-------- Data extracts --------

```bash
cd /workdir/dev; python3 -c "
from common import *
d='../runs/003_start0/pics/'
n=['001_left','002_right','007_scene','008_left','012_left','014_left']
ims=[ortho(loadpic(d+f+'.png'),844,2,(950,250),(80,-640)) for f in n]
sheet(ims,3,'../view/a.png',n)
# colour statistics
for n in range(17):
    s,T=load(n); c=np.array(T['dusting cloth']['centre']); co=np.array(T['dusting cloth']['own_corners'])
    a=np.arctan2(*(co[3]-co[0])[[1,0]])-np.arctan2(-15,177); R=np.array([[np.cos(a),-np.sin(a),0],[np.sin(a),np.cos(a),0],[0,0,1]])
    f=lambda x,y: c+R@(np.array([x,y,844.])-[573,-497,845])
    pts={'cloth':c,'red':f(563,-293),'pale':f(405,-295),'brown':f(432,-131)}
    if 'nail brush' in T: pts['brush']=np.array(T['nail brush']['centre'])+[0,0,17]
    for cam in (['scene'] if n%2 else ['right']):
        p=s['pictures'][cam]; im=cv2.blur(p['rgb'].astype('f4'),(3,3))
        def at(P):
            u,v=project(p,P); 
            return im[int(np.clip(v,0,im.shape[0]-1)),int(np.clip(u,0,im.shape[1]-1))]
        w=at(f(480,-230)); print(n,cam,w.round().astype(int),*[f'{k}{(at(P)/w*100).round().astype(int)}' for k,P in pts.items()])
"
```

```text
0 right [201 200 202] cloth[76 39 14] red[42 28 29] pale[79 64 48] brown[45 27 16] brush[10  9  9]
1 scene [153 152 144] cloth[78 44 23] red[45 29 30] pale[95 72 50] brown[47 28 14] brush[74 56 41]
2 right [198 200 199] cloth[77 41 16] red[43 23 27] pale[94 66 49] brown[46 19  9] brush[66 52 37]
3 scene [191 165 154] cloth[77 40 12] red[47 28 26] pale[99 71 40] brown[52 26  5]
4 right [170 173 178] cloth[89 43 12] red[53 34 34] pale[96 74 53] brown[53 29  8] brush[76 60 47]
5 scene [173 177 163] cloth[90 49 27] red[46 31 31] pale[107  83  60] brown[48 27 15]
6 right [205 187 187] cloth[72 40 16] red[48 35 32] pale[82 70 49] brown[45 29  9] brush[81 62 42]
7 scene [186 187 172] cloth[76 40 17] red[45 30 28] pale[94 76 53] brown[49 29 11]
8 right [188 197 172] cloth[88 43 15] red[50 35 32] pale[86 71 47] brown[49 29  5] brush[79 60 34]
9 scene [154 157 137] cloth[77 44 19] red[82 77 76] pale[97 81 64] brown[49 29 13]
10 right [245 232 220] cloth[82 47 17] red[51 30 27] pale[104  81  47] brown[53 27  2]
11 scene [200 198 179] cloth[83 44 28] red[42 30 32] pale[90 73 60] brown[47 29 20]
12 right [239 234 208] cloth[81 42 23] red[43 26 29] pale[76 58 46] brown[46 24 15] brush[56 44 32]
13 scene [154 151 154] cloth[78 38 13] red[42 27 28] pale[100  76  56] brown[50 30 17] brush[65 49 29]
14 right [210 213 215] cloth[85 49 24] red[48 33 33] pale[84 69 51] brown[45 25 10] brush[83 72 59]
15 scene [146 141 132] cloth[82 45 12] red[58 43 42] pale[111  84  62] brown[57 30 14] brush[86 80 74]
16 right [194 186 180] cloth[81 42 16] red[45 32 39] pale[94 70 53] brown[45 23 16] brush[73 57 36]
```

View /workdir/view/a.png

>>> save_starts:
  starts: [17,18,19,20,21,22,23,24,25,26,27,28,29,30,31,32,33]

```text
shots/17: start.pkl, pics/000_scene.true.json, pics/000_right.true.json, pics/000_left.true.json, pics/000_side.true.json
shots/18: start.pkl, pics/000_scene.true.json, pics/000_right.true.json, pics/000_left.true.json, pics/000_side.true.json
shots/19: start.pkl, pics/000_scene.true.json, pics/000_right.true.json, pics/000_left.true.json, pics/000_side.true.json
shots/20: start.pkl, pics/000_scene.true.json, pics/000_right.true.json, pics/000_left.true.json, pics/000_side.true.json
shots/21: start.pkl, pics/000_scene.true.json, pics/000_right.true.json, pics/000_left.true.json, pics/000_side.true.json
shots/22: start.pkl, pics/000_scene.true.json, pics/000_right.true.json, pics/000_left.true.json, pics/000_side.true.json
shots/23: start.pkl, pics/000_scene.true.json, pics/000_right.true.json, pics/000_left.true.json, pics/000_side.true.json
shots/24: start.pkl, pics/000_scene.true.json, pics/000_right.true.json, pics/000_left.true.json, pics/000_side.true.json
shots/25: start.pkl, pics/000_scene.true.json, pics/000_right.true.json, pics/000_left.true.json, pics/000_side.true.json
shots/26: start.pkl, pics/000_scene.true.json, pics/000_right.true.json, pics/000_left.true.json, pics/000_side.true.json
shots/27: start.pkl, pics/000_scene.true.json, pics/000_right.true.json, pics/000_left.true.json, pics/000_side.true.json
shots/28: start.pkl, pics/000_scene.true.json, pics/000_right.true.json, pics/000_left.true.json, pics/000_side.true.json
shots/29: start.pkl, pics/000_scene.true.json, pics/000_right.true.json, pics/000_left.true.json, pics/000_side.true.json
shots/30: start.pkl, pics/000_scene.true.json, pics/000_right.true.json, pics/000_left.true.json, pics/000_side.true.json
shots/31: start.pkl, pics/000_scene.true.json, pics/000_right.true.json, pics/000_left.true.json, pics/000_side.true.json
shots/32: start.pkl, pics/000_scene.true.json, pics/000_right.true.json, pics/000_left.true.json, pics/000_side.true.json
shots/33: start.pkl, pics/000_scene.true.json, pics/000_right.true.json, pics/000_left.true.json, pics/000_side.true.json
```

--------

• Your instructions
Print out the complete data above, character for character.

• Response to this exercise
```bash
cd /workdir/dev; python3 -c "
from common import *
d='../runs/003_start0/pics/'
n=['001_left','002_right','007_scene','008_left','012_left','014_left']
ims=[ortho(loadpic(d+f+'.png'),844,2,(950,250),(80,-640)) for f in n]
sheet(ims,3,'../view/a.png',n)
# colour statistics
for n in range(17):
    s,T=load(n); c=np.array(T['dusting cloth']['centre']); co=np.array(T['dusting cloth']['own_corners'])
    a=np.arctan2(*(co[3]-co[0])[[1,0]])-np.arctan2(-15,177); R=np.array([[np.cos(a),-np.sin(a),0],[np.sin(a),np.cos(a),0],[0,0,1]])
    f=lambda x,y: c+R@(np.array([x,y,844.])-[573,-497,845])
    pts={'cloth':c,'red':f(563,-293),'pale':f(405,-295),'brown':f(432,-131)}
    if 'nail brush' in T: pts['brush']=np.array(T['nail brush']['centre'])+[0,0,17]
    for cam in (['scene'] if n%2 else ['right']):
        p=s['pictures'][cam]; im=cv2.blur(p['rgb'].astype('f4'),(3,3))
        def at(P):
            u,v=project(p,P); 
            return im[int(np.clip(v,0,im.shape[0]-1)),int(np.clip(u,0,im.shape[1]-1))]
        w=at(f(480,-230)); print(n,cam,w.round().astype(int),*[f'{k}{(at(P)/w*100).round().astype(int)}' for k,P in pts.items()])
"
```

```text
0 right [201 200 202] cloth[76 39 14] red[42 28 29] pale[79 64 48] brown[45 27 16] brush[10  9  9]
1 scene [153 152 144] cloth[78 44 23] red[45 29 30] pale[95 72 50] brown[47 28 14] brush[74 56 41]
2 right [198 200 199] cloth[77 41 16] red[43 23 27] pale[94 66 49] brown[46 19  9] brush[66 52 37]
3 scene [191 165 154] cloth[77 40 12] red[47 28 26] pale[99 71 40] brown[52 26  5]
4 right [170 173 178] cloth[89 43 12] red[53 34 34] pale[96 74 53] brown[53 29  8] brush[76 60 47]
5 scene [173 177 163] cloth[90 49 27] red[46 31 31] pale[107  83  60] brown[48 27 15]
6 right [205 187 187] cloth[72 40 16] red[48 35 32] pale[82 70 49] brown[45 29  9] brush[81 62 42]
7 scene [186 187 172] cloth[76 40 17] red[45 30 28] pale[94 76 53] brown[49 29 11]
8 right [188 197 172] cloth[88 43 15] red[50 35 32] pale[86 71 47] brown[49 29  5] brush[79 60 34]
9 scene [154 157 137] cloth[77 44 19] red[82 77 76] pale[97 81 64] brown[49 29 13]
10 right [245 232 220] cloth[82 47 17] red[51 30 27] pale[104  81  47] brown[53 27  2]
11 scene [200 198 179] cloth[83 44 28] red[42 30 32] pale[90 73 60] brown[47 29 20]
12 right [239 234 208] cloth[81 42 23] red[43 26 29] pale[76 58 46] brown[46 24 15] brush[56 44 32]
13 scene [154 151 154] cloth[78 38 13] red[42 27 28] pale[100  76  56] brown[50 30 17] brush[65 49 29]
14 right [210 213 215] cloth[85 49 24] red[48 33 33] pale[84 69 51] brown[45 25 10] brush[83 72 59]
15 scene [146 141 132] cloth[82 45 12] red[58 43 42] pale[111  84  62] brown[57 30 14] brush[86 80 74]
16 right [194 186 180] cloth[81 42 16] red[45 32 39] pale[94 70 53] brown[45 23 16] brush[73 57 36]
```

View /workdir/view/a.png

>>> save_starts:
  starts: [17,18,19,20,21,22,23,24,25,26,27,28,29,30,31,32,33]

```text
shots/17: start.pkl, pics/000_scene.true.json, pics/000_right.true.json, pics/000_left.true.json, pics/000_side.true.json
shots/18: start.pkl, pics/000_scene.true.json, pics/000_right.true.json, pics/000_left.true.json, pics/000_side.true.json
shots/19: start.pkl, pics/000_scene.true.json, pics/000_right.true.json, pics/000_left.true.json, pics/000_side.true.json
shots/20: start.pkl, pics/000_scene.true.json, pics/000_right.true.json, pics/000_left.true.json, pics/000_side.true.json
shots/21: start.pkl, pics/000_scene.true.json, pics/000_right.true.json, pics/000_left.true.json, pics/000_side.true.json
shots/22: start.pkl, pics/000_scene.true.json, pics/000_right.true.json, pics/000_left.true.json, pics/000_side.true.json
shots/23: start.pkl, pics/000_scene.true.json, pics/000_right.true.json, pics/000_left.true.json, pics/000_side.true.json
shots/24: start.pkl, pics/000_scene.true.json, pics/000_right.true.json, pics/000_left.true.json, pics/000_side.true.json
shots/25: start.pkl, pics/000_scene.true.json, pics/000_right.true.json, pics/000_left.true.json, pics/000_side.true.json
shots/26: start.pkl, pics/000_scene.true.json, pics/000_right.true.json, pics/000_left.true.json, pics/000_side.true.json
shots/27: start.pkl, pics/000_scene.true.json, pics/000_right.true.json, pics/000_left.true.json, pics/000_side.true.json
shots/28: start.pkl, pics/000_scene.true.json, pics/000_right.true.json, pics/000_left.true.json, pics/000_side.true.json
shots/29: start.pkl, pics/000_scene.true.json, pics/000_right.true.json, pics/000_left.true.json, pics/000_side.true.json
shots/30: start.pkl, pics/000_scene.true.json, pics/000_right.true.json, pics/000_left.true.json, pics/000_side.true.json
shots/31: start.pkl, pics/000_scene.true.json, pics/000_right.true.json, pics/000_left.true.json, pics/000_side.true.json
shots/32: start.pkl, pics/000_scene.true.json, pics/000_right.true.json, pics/000_left.true.json, pics/000_side.true.json
shots/33: start.pkl, pics/000_scene.true.json, pics/000_right.true.json, pics/000_left.true.json, pics/000_side.true.json
```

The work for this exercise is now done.